A pesar de que muchos procesos de innovación dependen del apoyo que el sector federal le brinde a los empresarios, y de la creatividad de las personas; también obedecen a la apertura cultural que tengan el dueño de un negocio para permitirle a sus trabajadores fracasar en la práctica diaria.

“Es necesario que en México se generé un cambio cultural, a través del cual los empresarios le permitan a sus trabajadores aportar nuevas ideas a los procesos productivos de la empresa, pero también les permitan equivocarse y fracasar, pues sólo a través de sus errores podrán innovar”, explicó Luis Huerta, vicepresidente de operaciones de PDMA México.

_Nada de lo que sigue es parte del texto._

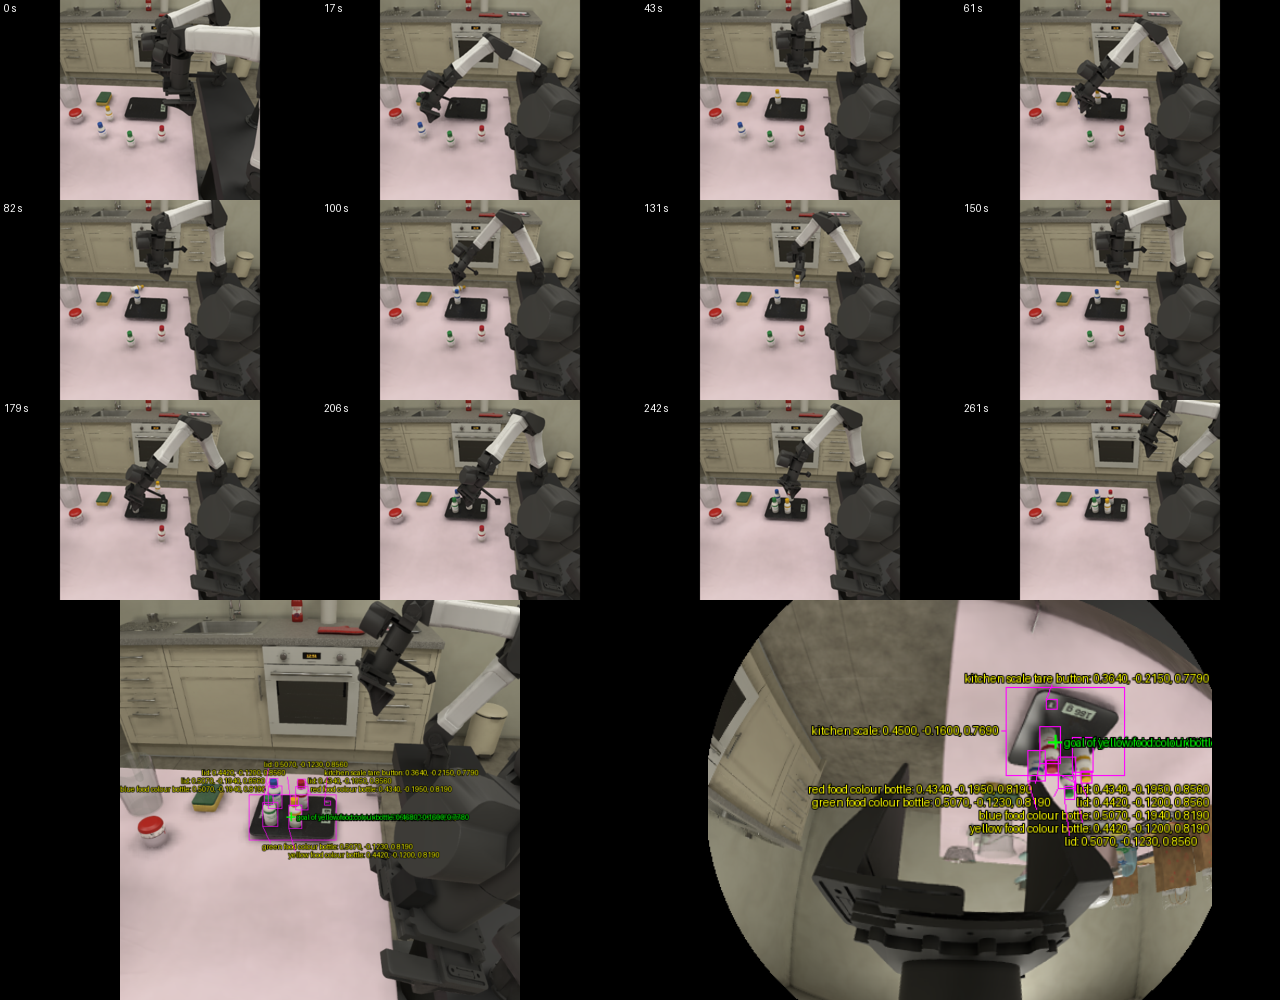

De acuerdo con ambos voceros, en México los empresarios temen al fracaso al implementar innovación en sus procesos, pues lo perciben como “un riesgo que puede llevar a la empresa a la quiebra”

Ante ésta preocupación, Luis Huerta recomendó a los empresarios tomar en cuenta que la implementación de mejoras dentro de las empresas es un proceso que requiere tiempo, más no depende de un área laboral, sino de toda la compañía.

“Intentar limitar el proceso de innovación a un periodo de tiempo, tiene como consecuencia la reducción del impacto de las mejoras, y con ello se disminuye el rendimiento que podría tenerse” agregó.

Para finalizar, destacaron que si bien la innovación depende de la creatividad, ésta es sólo un primer paso en el proceso de generación de valor agregado, y que es vital para las pymes generar mejoras continuas para aumentar su competitividad.